Code repository contain few predefined ZIP templates, which you can download and put in custom user template folder (see above). Suggestion is to add these ZIP files into new subfolder, so they are not shuffled into existing item templates:

Template copy location

After you do this way - [Visual Studio restart required] they should appear as available choice for "Add new item...".

Visual Studio New Item

Location of templates - REPO

IQuery templates

There are three IQuery implementation templates provided:

Single record query

To be used when you are interested into getting one particular record from database (like record by ID). After creating file from template - change DbPoco object to actual object with necessary project/namespace references.

Multiple record query

To be used when you are interested into getting multiple records (list of records) from database, based on some filtering through passing filter parameter(s) to class. After creating file from template - change DbPoco object to actual object with necessary project/namespace references.

Add record query

To be used when you are interested into getting all records from concrete database table or view. This class does not expect any parameters, so constructor is omitted. After creating file from template - change DbPoco object to actual object with necessary project/namespace references.

ICommand templates

There are three templates to create boilerplate classes for each of data modification operations:

  • INSERT
  • UPDATE
  • DELETE

POCO class

Template to create database POCO class with Debug Information features added.

XUnit templates

Few templates to create:

  • DatabaseTestsBase class

A class in your test project, which serves as a base class for integration/assembly tests to inherit from. Also adds another class of defining collection attribute for xUnit test collection feature. This template needs to be used only once, as only one base class should exist in test project.

  • Query/Command Syntax tests

A two test classes in one file, testing SQL statements syntax in your project. There should be one such class in your test project.

  • Data tests

A test class with two tests - contract/table matching test and simple write/read/compare test.

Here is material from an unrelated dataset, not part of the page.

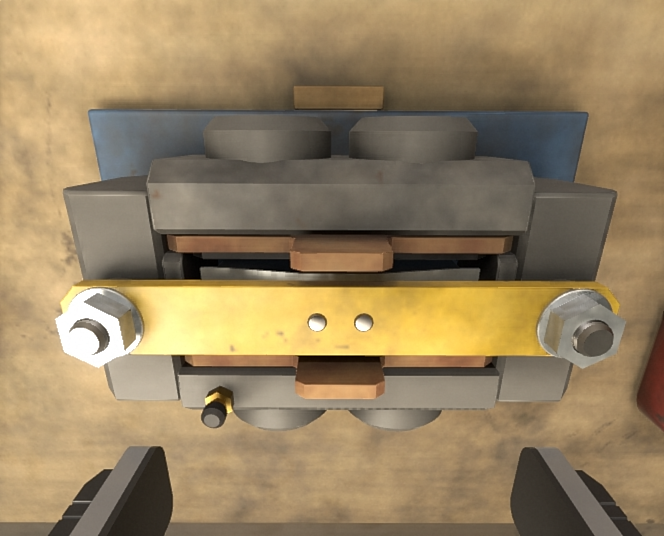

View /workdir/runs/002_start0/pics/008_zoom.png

This template can be used multiple times for each of your database/Contract object pairs.

Modifying templates

In case your project needs something specific or you want to add some things in template to be available right away - you can modify these templates locally.

For this just open ZIP file and modify contents of *.CS file there. Then put modified file back to ZIP, restart VS and you will get your modified version.

Code generation

TBD - I am still exploring possibility to generate C# code from database structures.